Fandorin realized with horror that his chief was absolutely crazy, and in a desperate attempt to awaken Brilling’s suddenly clouded reason he shouted, “Chief, it’s me, Fandorin! Ivan Franzevich Brilling! State counselor!”

Full state counselor,” said Brilling with a crooked smile. “You’re behind the times, Fandorin. The emperor’s decree was promulgated on the seventh of June. For a successful operation to disarm the terrorist organization Azazel. So you may address me as Your Excellency.”

Brilling’s dark silhouette against the window looked as if it had been cut out with scissors and pasted on gray paper. Dehind his back the dead branches of the dry elm radiated in all directions, forming a sinister spiderweb. A line from a childish jingle ran through Fandorin’s head: “ “Will you step into my parlor,” said the spider to the fly.”

Brilling’s face suddenly contorted agonizingly, and Fandorin realized that his chief had hardened his heart sufficiently and now he could fire at any moment. Out of nowhere a thought suddenly came to him, shattering instantly into a string of brief thought particles: the safety catch had to be off, otherwise you couldn’t fire it, that meant half a second or a quarter of a second, not enough time, not nearly enough

Erast Fandorin squeezed his eyes tight shut and with a bloodcurdling howl he flung himself forward, aiming his head at his chief’s chin. They were no more than five paces apart. Fandorin did not hear the click of the safety catch, but the shot thundered past him into the ceiling, as Brilling and Fandorin went flying over the windowsill together and tumbled out the window.

Fandorin’s chest collided with the trunk of the dry elm and he went crashing downward, breaking off branches and scraping his face as he fell. The stunning impact when he struck the ground almost made him lose consciousness, but his keen instinct for survival would not allow it. Erast Fandorin raised himself up on all fours, glaring around like a madman.

His chief was nowhere to be seen, but his small black Herstal was lying beside the wall. Fandorin, still on all fours, pounced like a cat, grabbed the gun, and began turning his head in all directions.
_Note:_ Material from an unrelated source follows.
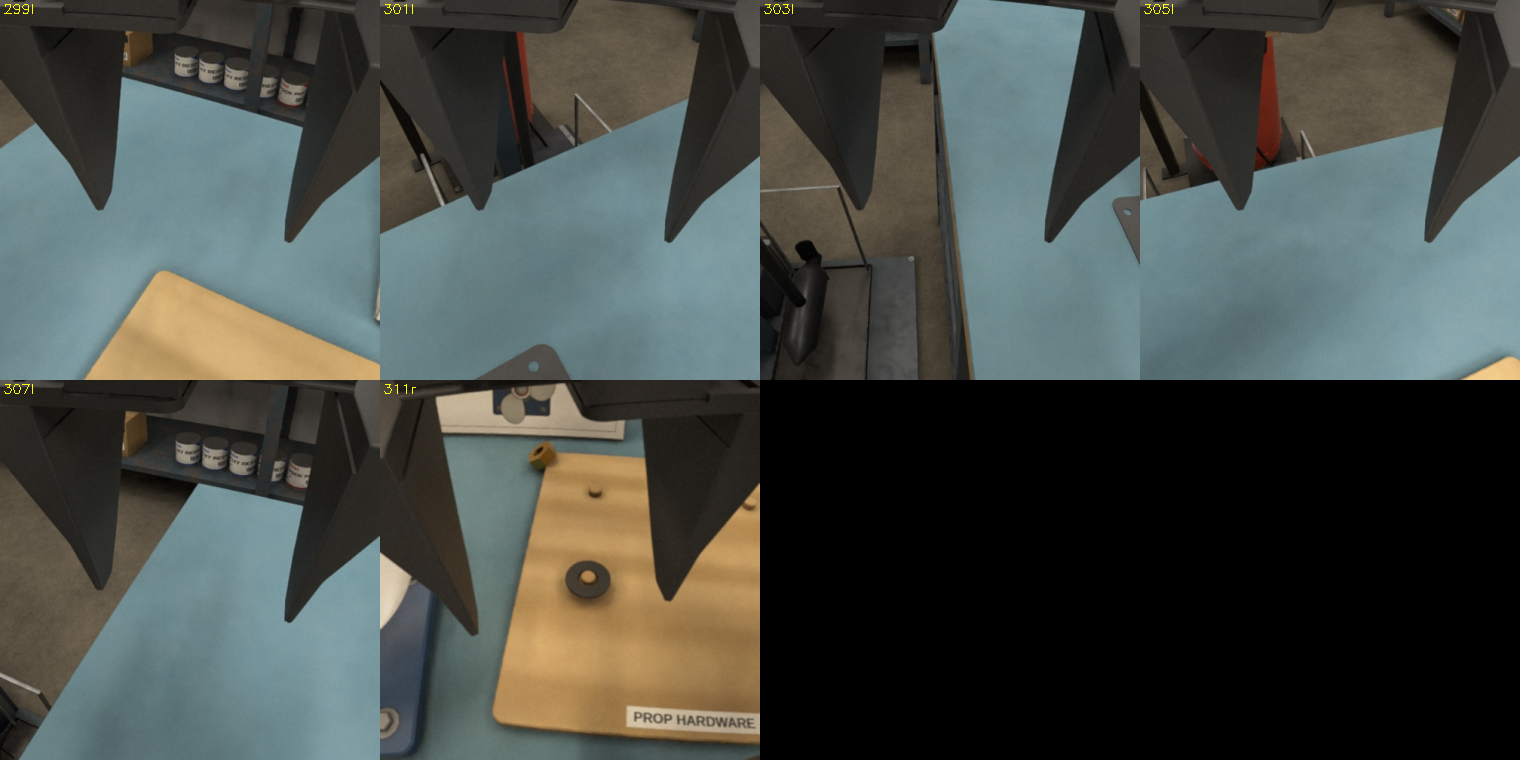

But Brilling had disappeared.

Fandorin only thought to look up when he heard the strained, wheezing sound.

Ivan Franzevich Brilling was dangling in the air in an awkward and unnatural position. His polished gaiters were twitching a little above Fandorin’s head. Protruding from just below his Cross of St. Vladimir, where a crimson stain was creeping across his starched white shirt, was the sharp stump of a broken branch that had pierced the newly created general right through. The most terrible thing of all was that the lucid gaze of his eyes was fixed on Erast Fandorin.

“Horrible,” his chief pronounced distinctly, wincing either in pain or disgust. “Horrible…” And then in a hoarse, unrecognizable voice he gasped out: “A-za-zel.”

An icy tremor ran through Fandorin’s body, but Brilling continued gasping for about half a minute before finally falling silent.

As if this were some agreed-on signal, there was a clattering of hooves and clanging of wheels from around the corner. The gendarmes had arrived in their droshkies.


ADJUTANT GENERAL LAVRENTII ARKADIEVICH MIZINOV, head of the Third Section and chief of the corps of gendarmes, rubbed his eyes, which were red with fatigue. The golden aiguillettes on his dress uniform jingled dully. During the last twenty-four hours he had had no chance to change his clothes, let alone to get any sleep. The previous evening a special messenger had dragged General Mizinov away from the ball in honor of the Grand Duke Sergei Alexandrovich’s name day. And then it had all begun…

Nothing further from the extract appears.